The ability to collect and process data has grown exponentially over the past 20 years and the cloud is at the heart of this sea change. Businesses can now easily store and access vast amounts of information, and while we have the technological tools to exploit this data, what often lags behind is our understanding of it. To get the most out of it, everyone in the organization needs to understand how to access it, secure it, and think critically about its potential use cases and applications.
What is Data Literacy?
While it’s true that data scientists spend their days analyzing and analyzing data, that doesn’t let the rest of the organization off the hook. In fact, data literacy is becoming an important universal skill set. Even the ability to take data from a spreadsheet and create a table is a necessary requirement in many jobs. But the ability to shape that data, present it accurately, and critically assess the value of the information is less common.
To increase data literacy in your organization, consider each person’s role and how much “data literacy” they might need. Consider these three essential components of data literacy: understanding, access, and analysis.
- Agreement. In today’s digital environment, everyone should achieve this level of data literacy. It’s about understanding the whole concept of data: where it comes from, how to secure it, and why it’s valuable. It is also important for users to become familiar with tools for working with and presenting data, such as spreadsheets, tables, and visualizations. Without a fundamental understanding, employees cannot adequately do their part in compliance and data integrity.
- To access. Having data is great, but users need to be able to easily access that data and put it to meaningful and acceptable use. They need to understand what data is important to their work, how it is organized and structured, and how to use the tools to access it safely and securely.
- Analysis. Ideally, all employees should be able to critically reflect on data and learn from it. In some roles, the use of statistical and analytical methodologies may be required. However, the processes involved in the analysis should be transparent and explainable to people who are not data scientists. Everyone should be able to determine if the analysis is valid. Where does the data come from? Are the conclusions based on an inadequate or flawed data set, creating an unintended bias? How, where, what and from whom data is collected, sampled and interpreted has a profound impact on the end results.
The role of data governance
Suppose your employees are data savvy i.e. they are able to understand, access and analyze data. Does that mean anyone has permission to access all data? In a word, no. With the immense amount of information available, pulled from so many sources, confidentiality and security must be scrupulously maintained. It’s actually a matter of ethics. Thus, structuring and controlling data at all levels becomes essential.
Data governance is how organizations manage, use, and protect data. It encompasses data quality, maintenance, access and security. At every stage of its lifecycle, data must be governed. This lifecycle begins with data acquisition and continues through storage, synthesis, use, publication (through analytics and products), archiving, and purging. For example, acquisition is not just about the original provenance of data, but the frequency and reliability of updates. At some point, the data must also be deleted. The organization may lose the rights to it or no longer need it. This kind of data hygiene is an integral part of good data governance.
With the scope of data governance, to help guide organizations, industry associations like the EDM Consulting were created to elevate the practice of data management as a business and operational priority. When it comes to data governance, there are some key fundamentals:
Set up an internal structure to oversee the data. Strong data governance establishes roles and responsibilities at all levels of the organization, from enterprise to business units. Typically, data governance policies, standards, processes, and success metrics are centralized. The business units are responsible for setting up data governance.
Determine where and in what state the data should reside. Many companies store data in a “data lake”, which is made up of different areas depending on the type of data stored. To keep data secure, organizations create rules about how it is processed, whether it should be encrypted, whether it can be transferred, and more. There may be different rules for a particular state or country. This may affect the ability to transfer data or create a need to protect data in specific ways. For example, the European Union
has its own set of data privacy rules, just like states like California.

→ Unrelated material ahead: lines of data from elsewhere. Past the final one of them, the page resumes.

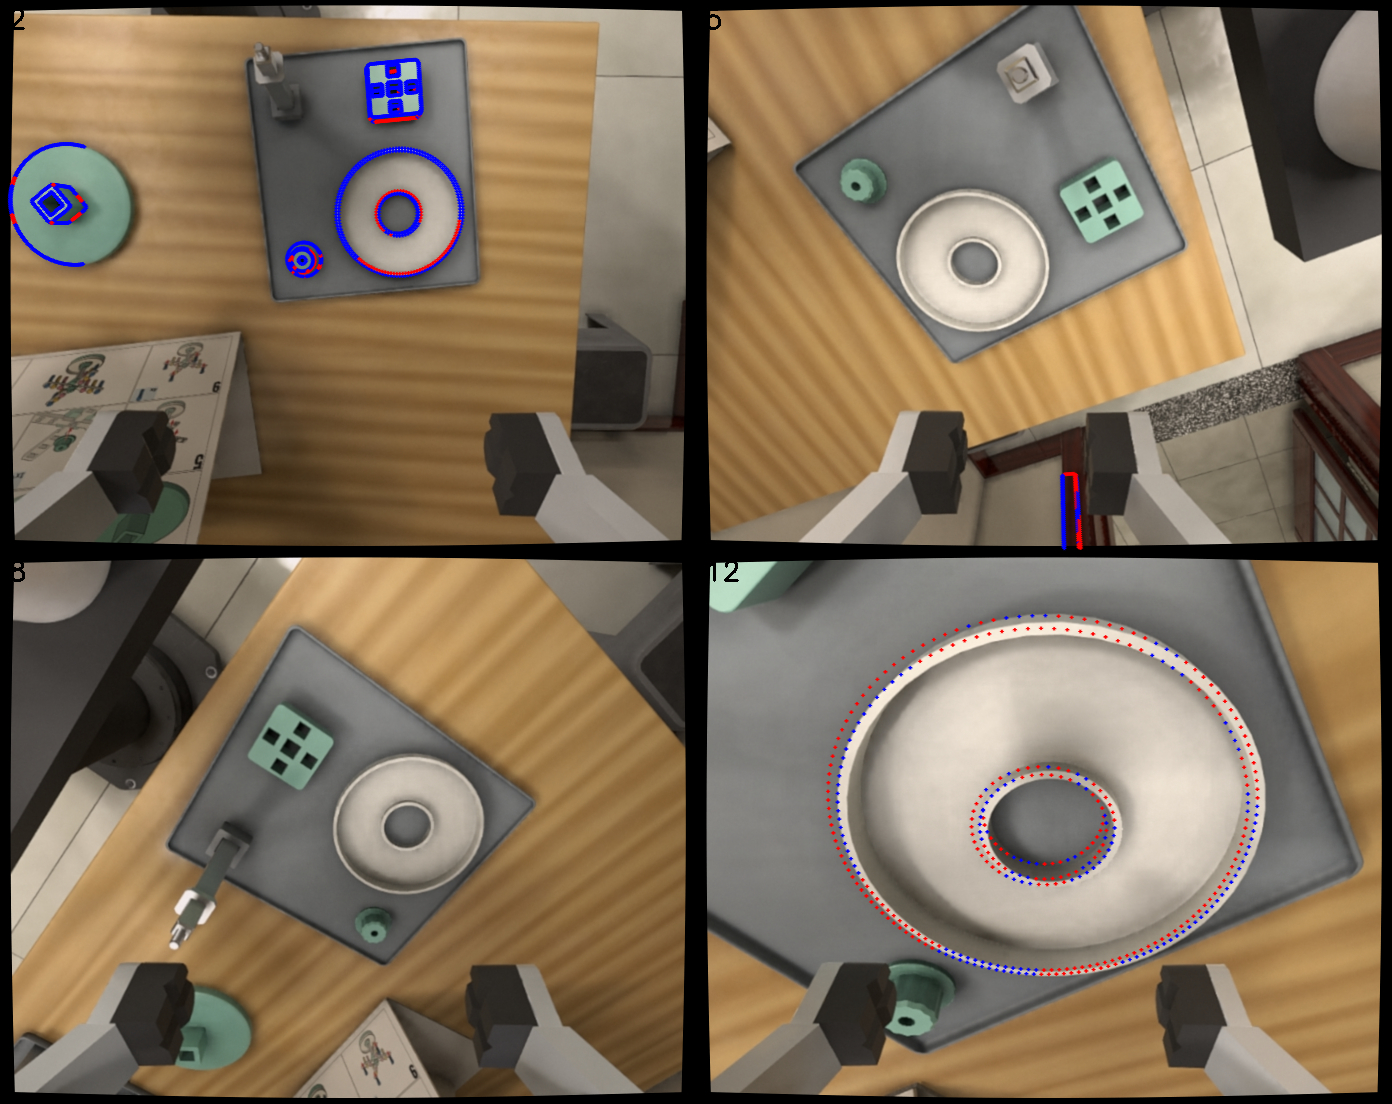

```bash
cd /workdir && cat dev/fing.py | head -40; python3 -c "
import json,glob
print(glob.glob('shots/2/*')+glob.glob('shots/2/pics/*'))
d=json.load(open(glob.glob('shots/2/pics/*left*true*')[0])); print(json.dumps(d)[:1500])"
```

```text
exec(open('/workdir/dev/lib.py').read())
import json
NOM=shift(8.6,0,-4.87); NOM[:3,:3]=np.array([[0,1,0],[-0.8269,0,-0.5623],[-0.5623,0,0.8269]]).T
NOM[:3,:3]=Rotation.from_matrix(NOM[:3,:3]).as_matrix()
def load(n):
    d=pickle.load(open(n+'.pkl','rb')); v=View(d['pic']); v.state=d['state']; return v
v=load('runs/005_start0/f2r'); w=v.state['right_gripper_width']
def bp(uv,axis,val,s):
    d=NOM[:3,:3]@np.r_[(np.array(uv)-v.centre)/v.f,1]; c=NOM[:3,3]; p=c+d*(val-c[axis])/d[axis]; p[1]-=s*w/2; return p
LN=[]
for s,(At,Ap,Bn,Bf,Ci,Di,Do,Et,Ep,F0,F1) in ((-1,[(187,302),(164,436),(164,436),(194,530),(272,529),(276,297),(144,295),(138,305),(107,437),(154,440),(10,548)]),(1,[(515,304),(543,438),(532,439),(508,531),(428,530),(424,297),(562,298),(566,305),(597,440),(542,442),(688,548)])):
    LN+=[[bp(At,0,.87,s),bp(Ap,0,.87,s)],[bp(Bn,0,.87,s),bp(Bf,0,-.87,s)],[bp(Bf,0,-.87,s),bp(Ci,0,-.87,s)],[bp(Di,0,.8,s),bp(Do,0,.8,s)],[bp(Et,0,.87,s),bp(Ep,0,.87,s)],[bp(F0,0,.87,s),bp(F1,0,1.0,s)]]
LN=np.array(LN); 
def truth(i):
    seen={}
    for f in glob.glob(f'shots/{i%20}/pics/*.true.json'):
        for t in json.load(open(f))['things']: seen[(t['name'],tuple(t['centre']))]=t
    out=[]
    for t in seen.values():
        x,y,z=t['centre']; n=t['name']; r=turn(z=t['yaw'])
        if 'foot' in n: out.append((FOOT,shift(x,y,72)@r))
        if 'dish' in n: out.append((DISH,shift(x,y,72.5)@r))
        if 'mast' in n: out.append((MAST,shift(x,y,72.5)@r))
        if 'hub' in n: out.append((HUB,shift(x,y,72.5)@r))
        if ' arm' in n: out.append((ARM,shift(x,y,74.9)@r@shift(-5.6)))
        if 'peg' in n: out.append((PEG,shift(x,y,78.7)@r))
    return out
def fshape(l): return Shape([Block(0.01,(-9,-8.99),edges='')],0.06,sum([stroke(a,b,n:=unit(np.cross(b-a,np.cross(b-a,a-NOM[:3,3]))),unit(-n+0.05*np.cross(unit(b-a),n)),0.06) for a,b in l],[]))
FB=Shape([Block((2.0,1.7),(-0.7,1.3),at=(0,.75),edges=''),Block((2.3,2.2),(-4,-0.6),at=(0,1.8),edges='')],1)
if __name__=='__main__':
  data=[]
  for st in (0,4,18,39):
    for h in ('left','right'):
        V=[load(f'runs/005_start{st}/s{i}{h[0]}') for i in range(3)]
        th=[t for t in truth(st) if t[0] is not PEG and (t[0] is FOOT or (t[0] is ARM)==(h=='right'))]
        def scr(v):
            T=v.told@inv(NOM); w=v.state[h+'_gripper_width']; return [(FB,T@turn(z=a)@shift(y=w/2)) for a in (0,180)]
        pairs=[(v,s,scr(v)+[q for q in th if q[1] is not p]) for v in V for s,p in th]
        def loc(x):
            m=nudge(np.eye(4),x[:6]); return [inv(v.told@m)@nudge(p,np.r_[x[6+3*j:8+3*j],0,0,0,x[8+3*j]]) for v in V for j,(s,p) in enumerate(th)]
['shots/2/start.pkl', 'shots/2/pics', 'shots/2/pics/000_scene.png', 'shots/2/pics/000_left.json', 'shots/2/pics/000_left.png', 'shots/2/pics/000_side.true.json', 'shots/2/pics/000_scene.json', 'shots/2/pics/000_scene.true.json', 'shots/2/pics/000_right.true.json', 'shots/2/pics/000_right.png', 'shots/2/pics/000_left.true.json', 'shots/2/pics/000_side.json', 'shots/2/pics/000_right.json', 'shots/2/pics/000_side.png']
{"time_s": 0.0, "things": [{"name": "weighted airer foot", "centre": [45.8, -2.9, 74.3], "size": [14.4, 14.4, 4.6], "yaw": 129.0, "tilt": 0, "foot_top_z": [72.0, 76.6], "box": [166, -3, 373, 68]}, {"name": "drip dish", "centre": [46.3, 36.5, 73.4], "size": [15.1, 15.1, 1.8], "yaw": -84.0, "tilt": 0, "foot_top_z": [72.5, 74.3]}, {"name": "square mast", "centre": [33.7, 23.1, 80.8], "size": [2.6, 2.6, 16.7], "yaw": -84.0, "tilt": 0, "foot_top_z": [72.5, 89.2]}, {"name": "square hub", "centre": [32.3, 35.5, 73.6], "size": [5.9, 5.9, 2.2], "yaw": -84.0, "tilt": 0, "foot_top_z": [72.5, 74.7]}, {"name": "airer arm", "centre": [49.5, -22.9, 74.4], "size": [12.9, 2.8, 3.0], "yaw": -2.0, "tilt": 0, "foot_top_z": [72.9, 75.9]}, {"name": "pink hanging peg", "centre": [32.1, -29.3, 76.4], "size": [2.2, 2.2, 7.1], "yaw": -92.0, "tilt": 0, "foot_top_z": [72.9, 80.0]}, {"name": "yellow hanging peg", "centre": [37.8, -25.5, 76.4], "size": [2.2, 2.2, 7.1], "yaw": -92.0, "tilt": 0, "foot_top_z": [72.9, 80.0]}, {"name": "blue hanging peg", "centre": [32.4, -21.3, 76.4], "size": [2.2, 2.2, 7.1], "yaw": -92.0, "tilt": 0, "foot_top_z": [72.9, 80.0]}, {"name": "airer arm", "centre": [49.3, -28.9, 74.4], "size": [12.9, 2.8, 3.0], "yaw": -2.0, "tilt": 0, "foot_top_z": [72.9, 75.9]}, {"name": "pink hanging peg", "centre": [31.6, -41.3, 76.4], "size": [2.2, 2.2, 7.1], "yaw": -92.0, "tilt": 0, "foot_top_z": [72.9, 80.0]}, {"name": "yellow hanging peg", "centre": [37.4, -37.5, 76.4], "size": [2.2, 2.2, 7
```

Define and enforce who can access data. This means designating what data can be accessed and by whom. A common practice is to provide access based on zone, data type and user profile, or permissions based on use case. These permissions are built into the code base. It is also essential to regularly check the history and usage. If someone wants to access sensitive data, for example, multiple levels of approval should be required to review the purpose and ensure the data will remain secure.
Assess the goal. Part of the authorization process is asking how the data will be used. For example, is it for research or analysis, or the development of new products? Some organizations have instituted a data ethics committees
to assess data access requests. The board reviews the idea and its potential uses. It can also provide meaningful guidance and feedback to ensure data is used fairly and in accordance with legal requirements and the company’s own standards.
Make every employee a data steward. Establishing policies and governance structures is essential. But for the process to resonate with employees, all employees need to feel responsible and held accountable for how they create, modify, and use data.
The Value of Data Literacy
There’s no point in having data if your employees don’t understand it or can’t access it for meaningful applications. For too long, too much organizational data has been locked in data silos. By being able to share data across the enterprise, new insights can emerge. Marketing needs to know what’s going on in the supply chain before it can strategically launch new offerings. HR needs to see all hiring activity across the company — even contractors hired directly by a business unit — to budget and forecast properly. Creating a culture of data literacy has the power to inform better business decisions and drive better results.